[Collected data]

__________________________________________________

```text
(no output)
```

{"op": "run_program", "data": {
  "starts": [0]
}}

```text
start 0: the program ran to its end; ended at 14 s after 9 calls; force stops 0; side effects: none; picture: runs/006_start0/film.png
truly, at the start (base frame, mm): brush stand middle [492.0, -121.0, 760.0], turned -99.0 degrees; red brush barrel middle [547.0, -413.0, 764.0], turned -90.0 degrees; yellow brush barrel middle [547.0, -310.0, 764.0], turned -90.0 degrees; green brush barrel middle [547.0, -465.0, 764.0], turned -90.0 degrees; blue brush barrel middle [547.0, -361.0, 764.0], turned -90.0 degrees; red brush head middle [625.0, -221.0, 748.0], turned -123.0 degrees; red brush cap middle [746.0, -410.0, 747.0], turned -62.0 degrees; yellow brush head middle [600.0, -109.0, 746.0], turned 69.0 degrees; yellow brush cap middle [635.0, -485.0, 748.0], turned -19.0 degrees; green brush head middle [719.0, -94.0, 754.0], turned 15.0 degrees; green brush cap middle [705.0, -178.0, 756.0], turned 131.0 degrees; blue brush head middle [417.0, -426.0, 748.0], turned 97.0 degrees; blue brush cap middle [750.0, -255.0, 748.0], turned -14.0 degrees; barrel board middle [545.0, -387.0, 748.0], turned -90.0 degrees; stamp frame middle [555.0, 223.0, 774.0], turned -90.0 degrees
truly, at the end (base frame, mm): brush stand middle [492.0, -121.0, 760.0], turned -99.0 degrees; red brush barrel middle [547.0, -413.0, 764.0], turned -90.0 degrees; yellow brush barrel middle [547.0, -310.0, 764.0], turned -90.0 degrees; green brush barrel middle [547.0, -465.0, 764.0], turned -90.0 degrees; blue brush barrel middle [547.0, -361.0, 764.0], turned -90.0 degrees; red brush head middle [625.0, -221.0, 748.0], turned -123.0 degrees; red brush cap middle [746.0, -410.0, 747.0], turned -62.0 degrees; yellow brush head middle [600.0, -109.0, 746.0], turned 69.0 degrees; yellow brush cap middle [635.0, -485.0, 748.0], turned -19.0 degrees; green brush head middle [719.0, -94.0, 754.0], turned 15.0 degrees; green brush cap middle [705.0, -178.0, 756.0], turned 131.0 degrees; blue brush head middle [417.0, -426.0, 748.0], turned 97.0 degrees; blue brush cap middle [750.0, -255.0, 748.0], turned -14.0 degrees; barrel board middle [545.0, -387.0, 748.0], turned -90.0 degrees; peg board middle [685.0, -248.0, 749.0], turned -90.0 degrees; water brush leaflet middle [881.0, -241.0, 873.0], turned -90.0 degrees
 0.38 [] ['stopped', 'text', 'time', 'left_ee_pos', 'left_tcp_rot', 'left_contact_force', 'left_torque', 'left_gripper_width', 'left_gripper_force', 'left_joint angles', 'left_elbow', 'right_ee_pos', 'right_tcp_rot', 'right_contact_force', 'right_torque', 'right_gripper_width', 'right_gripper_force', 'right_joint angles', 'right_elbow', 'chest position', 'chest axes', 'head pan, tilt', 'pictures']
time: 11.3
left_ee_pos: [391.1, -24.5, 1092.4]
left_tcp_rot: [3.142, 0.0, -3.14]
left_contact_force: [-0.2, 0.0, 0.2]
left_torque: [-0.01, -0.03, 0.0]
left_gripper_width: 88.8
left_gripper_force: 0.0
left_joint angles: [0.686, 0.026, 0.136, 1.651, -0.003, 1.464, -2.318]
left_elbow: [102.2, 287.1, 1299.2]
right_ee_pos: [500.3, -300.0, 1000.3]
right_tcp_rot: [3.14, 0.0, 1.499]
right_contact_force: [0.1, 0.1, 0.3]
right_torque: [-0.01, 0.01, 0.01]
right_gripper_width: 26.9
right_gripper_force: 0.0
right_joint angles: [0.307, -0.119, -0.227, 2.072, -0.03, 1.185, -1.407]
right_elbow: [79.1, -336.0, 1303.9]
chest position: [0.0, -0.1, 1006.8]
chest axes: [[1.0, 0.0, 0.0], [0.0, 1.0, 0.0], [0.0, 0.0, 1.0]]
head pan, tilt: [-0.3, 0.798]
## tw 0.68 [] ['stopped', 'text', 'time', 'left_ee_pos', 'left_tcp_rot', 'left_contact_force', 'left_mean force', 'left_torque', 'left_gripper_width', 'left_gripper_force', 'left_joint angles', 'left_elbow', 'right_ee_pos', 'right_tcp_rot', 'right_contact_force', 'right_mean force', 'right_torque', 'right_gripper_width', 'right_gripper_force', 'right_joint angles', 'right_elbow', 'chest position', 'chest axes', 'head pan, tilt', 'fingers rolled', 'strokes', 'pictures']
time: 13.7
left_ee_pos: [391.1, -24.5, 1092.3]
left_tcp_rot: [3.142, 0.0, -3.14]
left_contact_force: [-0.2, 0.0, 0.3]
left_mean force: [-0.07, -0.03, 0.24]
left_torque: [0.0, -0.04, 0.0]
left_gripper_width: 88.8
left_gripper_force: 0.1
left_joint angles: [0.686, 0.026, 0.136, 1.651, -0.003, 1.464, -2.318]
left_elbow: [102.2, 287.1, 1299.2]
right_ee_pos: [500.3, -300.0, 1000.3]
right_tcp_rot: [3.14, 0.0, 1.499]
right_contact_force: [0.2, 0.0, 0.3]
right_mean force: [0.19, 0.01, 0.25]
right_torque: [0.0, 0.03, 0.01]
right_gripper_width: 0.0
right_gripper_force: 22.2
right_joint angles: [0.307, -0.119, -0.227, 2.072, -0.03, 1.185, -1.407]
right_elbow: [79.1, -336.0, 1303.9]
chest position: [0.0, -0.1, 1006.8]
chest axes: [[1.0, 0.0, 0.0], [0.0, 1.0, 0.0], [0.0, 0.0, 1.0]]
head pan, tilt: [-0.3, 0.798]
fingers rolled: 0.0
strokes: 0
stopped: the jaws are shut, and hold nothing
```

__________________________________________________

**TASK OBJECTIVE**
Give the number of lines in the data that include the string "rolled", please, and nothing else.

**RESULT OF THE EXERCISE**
2